Sukses

Parenting

9 Cara mengasah Kreativitas Anak

Fimela.com, Jakarta Pada dasarnya, setiap orang terlahir memiliki kreativitas atau suatu kemampuan untuk menggunakan imajinasi, orisinalitas dan produktivitas. Namun untuk mengembangkan kreativitas tersebut perlu diasah sejak kecil.

Banyak cara yang bisa dilakukan orangtua untuk mengembangkan kreativitas anak. Apa saja? berikut ulasannya, dilansir dari dosenpsikolog.com

1. berpikir positif

Pikiran positif dapat memancing kreativitas anak.

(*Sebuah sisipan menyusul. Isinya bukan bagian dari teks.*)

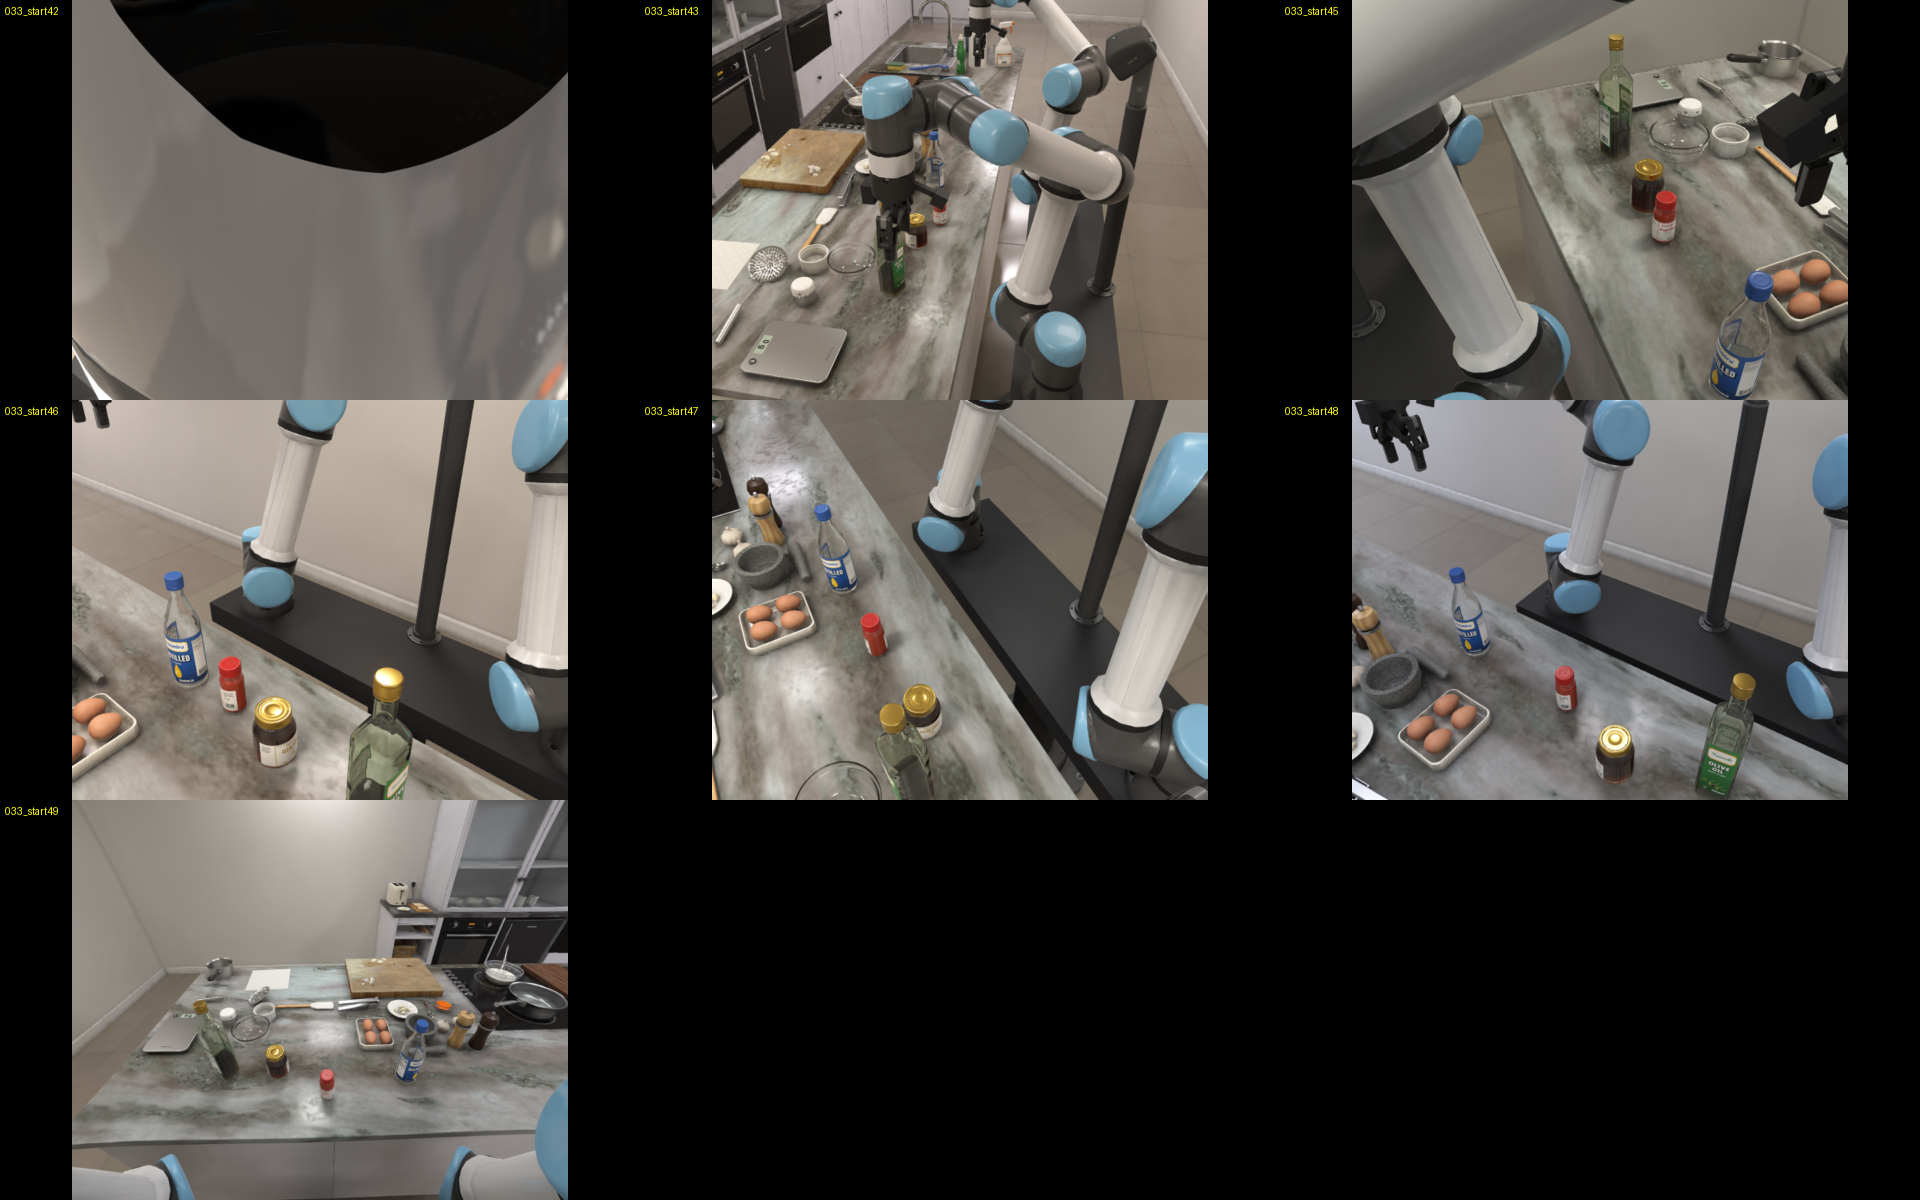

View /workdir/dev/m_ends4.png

Selalu berikan pesan positif pada anak, misalnya ada sebuah coretan di dinding orangtua tidak mengatakan bahwa itu merusak pemandangan agar tidak mematikan keinginan dan kreativitasnya.

Baiknya, jelaskan perlahan jika ada tempat yang lebih baik untuk menggambar.

2. Jangan memaksakan

Memaksa akan menimbulkan rasa stres, jelas dengan memaksa akan ada hal buruk terjadi. Dimana anak-anak dipaksa dan rasa stress yang muncul bisa menyebabkan jalan kreatifitas mereka akan mati. Memaksa juga bisa membunuh imajinasi dan ide mereka yang sebenarnya ingin dikembangkan.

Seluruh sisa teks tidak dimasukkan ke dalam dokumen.